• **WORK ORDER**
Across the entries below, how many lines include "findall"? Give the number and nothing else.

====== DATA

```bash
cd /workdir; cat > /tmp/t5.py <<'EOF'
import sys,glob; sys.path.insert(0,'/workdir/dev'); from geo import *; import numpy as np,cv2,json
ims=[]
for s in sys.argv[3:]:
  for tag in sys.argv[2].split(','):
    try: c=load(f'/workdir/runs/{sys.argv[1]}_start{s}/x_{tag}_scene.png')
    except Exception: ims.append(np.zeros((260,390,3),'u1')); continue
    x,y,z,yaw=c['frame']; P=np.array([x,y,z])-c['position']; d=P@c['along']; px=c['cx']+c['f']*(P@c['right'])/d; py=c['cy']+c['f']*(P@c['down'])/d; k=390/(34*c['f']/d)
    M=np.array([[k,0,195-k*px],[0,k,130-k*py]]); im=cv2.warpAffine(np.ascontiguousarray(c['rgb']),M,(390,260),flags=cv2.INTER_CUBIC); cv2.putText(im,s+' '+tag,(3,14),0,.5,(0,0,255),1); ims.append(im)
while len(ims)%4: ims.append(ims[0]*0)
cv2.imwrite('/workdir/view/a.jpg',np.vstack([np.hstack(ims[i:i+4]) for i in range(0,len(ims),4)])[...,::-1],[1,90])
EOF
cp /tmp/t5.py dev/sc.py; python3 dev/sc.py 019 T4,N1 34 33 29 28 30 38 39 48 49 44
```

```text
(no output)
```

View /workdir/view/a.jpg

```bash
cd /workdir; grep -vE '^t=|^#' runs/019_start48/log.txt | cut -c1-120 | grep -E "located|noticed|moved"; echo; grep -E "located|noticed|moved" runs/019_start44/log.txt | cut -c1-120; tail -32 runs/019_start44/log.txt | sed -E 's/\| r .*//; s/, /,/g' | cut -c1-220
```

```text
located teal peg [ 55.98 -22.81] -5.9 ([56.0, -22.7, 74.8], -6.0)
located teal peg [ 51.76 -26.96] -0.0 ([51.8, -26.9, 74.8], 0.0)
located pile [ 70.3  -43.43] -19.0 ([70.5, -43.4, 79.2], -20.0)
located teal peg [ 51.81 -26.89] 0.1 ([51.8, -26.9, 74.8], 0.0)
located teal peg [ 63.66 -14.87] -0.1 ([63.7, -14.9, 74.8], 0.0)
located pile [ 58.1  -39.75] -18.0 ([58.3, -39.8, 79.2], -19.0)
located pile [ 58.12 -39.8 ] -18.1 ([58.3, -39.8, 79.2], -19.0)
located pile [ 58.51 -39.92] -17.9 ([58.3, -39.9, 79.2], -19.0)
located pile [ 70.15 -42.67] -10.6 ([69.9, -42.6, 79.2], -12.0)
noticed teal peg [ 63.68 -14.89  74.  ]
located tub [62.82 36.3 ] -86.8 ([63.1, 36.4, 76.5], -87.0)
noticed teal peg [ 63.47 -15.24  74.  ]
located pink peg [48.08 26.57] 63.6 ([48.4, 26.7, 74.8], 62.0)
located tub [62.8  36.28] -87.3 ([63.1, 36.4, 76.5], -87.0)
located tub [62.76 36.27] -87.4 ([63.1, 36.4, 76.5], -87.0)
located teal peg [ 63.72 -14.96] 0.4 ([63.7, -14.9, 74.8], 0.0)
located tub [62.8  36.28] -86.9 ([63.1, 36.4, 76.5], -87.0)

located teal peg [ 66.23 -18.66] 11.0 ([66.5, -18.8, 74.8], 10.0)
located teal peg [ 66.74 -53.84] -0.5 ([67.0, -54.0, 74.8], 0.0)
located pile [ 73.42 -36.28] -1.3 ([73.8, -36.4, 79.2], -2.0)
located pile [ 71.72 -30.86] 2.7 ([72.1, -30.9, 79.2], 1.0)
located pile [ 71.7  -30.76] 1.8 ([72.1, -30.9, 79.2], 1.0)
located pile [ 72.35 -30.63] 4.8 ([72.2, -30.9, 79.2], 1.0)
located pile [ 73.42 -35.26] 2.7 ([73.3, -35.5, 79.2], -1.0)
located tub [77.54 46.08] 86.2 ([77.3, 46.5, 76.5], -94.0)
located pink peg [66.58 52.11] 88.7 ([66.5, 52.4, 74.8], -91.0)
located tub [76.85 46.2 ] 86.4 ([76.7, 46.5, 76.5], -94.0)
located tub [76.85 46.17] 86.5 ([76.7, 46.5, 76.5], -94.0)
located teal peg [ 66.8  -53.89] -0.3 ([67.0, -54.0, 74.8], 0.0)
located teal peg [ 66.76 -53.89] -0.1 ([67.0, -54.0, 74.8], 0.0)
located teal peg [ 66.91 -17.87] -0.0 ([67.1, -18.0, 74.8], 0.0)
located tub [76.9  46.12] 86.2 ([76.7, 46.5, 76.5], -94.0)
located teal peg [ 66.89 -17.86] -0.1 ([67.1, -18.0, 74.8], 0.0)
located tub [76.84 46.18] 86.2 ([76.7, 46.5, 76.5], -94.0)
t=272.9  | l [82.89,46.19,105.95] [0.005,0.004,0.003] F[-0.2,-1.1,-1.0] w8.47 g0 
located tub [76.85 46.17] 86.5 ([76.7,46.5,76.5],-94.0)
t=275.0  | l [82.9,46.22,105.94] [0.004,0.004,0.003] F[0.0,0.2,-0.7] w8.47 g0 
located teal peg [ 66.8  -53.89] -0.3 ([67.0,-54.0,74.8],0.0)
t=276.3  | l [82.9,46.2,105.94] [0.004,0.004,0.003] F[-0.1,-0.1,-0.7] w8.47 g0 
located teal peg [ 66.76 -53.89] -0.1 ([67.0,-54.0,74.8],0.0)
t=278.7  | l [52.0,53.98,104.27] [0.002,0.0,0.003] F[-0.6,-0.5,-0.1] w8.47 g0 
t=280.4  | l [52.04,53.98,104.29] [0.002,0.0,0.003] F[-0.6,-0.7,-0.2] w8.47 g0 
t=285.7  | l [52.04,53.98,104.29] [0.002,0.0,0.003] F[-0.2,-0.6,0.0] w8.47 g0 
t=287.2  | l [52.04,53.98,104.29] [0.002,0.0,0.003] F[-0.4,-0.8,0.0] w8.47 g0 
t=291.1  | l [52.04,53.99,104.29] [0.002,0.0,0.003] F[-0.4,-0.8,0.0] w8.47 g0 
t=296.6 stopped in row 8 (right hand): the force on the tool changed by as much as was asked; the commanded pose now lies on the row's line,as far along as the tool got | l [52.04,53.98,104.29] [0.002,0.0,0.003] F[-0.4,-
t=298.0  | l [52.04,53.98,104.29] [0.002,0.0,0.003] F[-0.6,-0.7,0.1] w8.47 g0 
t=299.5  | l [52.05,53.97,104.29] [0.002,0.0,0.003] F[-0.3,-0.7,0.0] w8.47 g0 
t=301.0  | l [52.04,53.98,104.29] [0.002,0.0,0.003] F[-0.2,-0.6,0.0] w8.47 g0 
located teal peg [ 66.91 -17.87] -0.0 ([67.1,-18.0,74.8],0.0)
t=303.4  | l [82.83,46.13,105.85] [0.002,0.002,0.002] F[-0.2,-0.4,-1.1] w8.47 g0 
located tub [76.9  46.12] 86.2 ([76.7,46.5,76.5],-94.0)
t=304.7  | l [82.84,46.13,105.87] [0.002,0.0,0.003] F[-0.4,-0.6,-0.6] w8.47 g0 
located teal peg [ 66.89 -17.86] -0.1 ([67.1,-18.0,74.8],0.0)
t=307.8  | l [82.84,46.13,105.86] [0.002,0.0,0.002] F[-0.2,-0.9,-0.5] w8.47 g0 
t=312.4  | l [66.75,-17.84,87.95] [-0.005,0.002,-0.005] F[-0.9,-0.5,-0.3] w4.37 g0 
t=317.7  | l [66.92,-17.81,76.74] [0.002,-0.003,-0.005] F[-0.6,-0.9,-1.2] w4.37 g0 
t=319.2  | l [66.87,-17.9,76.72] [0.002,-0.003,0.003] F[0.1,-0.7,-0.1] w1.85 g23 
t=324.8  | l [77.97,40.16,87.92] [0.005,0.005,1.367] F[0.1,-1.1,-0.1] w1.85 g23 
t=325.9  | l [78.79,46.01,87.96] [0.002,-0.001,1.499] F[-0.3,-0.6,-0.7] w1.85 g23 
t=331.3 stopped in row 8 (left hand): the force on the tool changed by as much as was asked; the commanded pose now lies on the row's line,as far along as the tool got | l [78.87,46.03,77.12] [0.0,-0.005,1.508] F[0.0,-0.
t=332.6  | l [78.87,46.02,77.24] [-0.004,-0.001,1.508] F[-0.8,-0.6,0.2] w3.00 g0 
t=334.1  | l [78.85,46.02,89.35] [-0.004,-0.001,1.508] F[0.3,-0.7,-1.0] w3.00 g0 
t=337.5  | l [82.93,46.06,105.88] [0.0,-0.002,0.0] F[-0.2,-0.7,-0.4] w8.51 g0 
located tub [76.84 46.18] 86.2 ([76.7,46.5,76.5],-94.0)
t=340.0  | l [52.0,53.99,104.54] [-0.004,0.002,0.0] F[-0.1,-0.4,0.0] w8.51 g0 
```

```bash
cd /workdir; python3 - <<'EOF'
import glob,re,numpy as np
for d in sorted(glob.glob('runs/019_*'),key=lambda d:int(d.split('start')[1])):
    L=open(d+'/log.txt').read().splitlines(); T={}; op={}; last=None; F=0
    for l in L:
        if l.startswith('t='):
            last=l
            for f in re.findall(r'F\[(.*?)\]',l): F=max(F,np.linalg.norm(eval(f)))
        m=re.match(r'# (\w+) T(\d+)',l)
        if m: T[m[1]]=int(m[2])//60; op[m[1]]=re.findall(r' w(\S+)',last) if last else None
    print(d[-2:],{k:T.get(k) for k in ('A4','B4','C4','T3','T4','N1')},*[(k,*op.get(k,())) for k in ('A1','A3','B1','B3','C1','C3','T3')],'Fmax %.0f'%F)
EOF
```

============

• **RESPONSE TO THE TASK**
2